There and Back Again: A Visit to Canoa Quebrada

It was around 7:15 am when I caught the first bus heading to the Papicu Terminal near my friend’s place in Fortaleza.  From here it would take 2 more hours to actually get out of the city to a hitchhiking spot.  Bus transport here is as horrible as LA, worse because they’re often jam packed with people.  I barely squeezed onto the final bus I was taking out to Pedras (line 621 from Messejana Terminal), hoping to jump off close to BR-116 to hitch towards Canoa Quebrada, a popular beach village just under 200 km away.

canoa quebrada

Mostly I was interested in hanging out in Canoa Quebrada for the day, but it served as a double test for how to hitchhike out from this end of town, since I’d have to go the same route to get to Natal. Usually you don’t get to test out spots like that, but I thought I’d take advantage of the opportunity without having to lug along my giant backpack.  I had to walk some ways down from where I hopped off the bus and search around a bit for a spot, but once I did find a place a ride appeared quite quickly.

beach umbrellas, canoa quebrada, brazil

Three lifts later and I was heading onto the beach from the cute cobblestoned streeted village.  It was a Tuesday afternoon so naturally the place was fairly empty, though there were still a good number of people to be found on the beachside restaurants and underneath the umbrellas.   This was certainly a much milder version of beach village than Jericoacoara, just a few kitesurfers, some people riding horses, and rickety sailboats heading out for tours in hopes of spotting turtles.

canoa quebrada, barcos, boats

The place is littered with old and picturesque boats — perhaps the broken canoes that give the place its name.

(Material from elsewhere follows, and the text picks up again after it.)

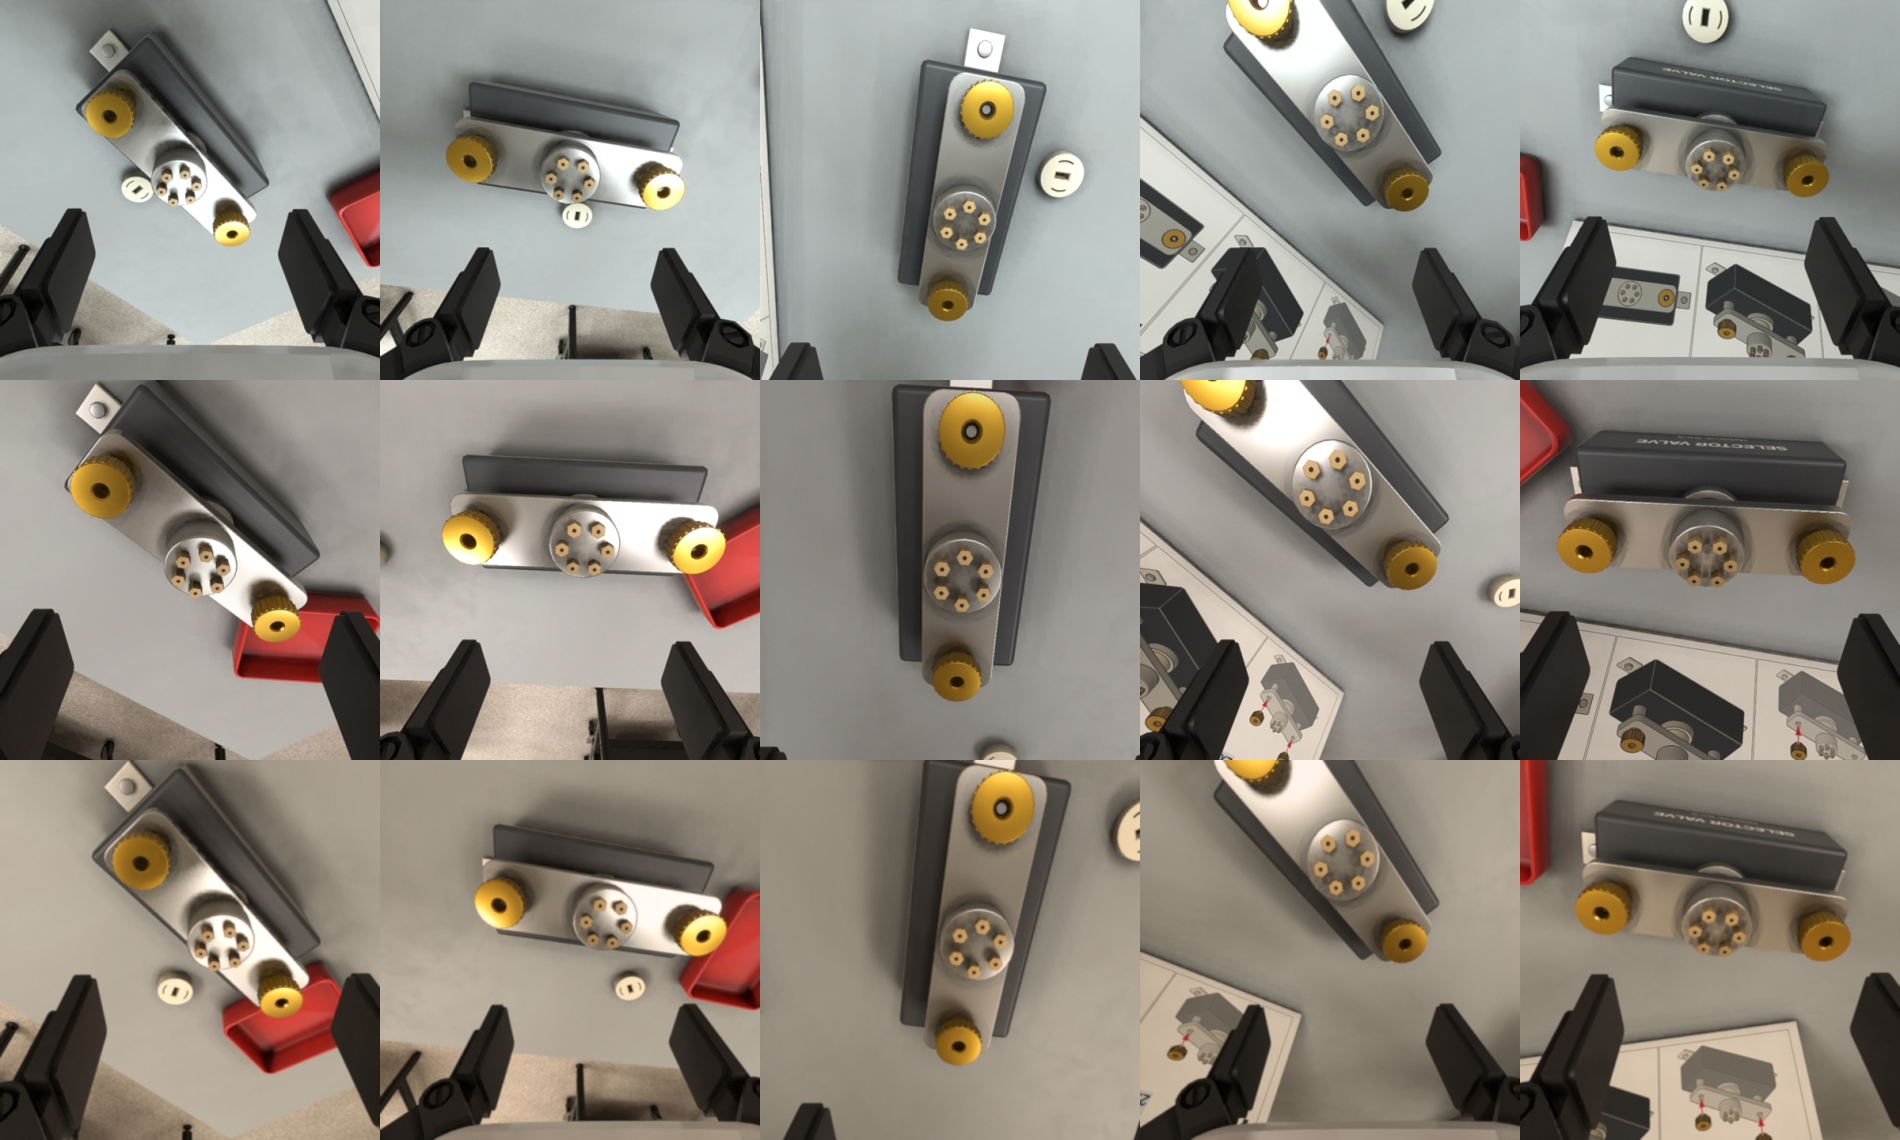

castle beach house, canoa quebrada, brasil

I climbed up into the hills amongst the houses perched overlooking the coean, walking to the far end where a cool red and yellow passarela wound along the cliff’s edge.  Almost all of the houses are super cute, many with palm thatched roofs.  There’s also large pousadas, with people sunbathing beside the pools and sipping drinks from the bar.  This part of Brazil is really perfect for doing nothing but hopping from beach to beach, drinking caipirinhas along the way.

canoa quebrada passarela

On my way out, I decided to check out the center.  There’s a street called Broadway, lined by a stretch of beach souvenir and clothing shops as well as an impressive array of restaurants and bars.  I imagine the place is quite happening in the evening hours when the beach closes down and I mildly regretted that I was planning on heading back to Fortaleza.

canoa quebrada broadway

Having spent absolutely no money to arrive, a savings of at least 50 reais, I rewarded myself by buying an acarajé, a traditional food from Bahia, since I’d been craving something spicy.  I ate it while I walked towards the end of town to catch a ride.  My slight fears of being stuck somewhere in the dark were totally unfounded and I got a lift first to a gas station outside the closest town, Aracati, and within a minute of getting out was already in another vehicle heading to Fortaleza.

acarajé, brazilian food, canoa quebrada

The guy dropped me off right at my friend’s building, saving me the obnoxious bus transfer/ride nightmare I’ve come to associate with all Brazilian cities.  He even offered me a ride to Natal the next day as he was returning directly to Recife — we’ll see if that pans out.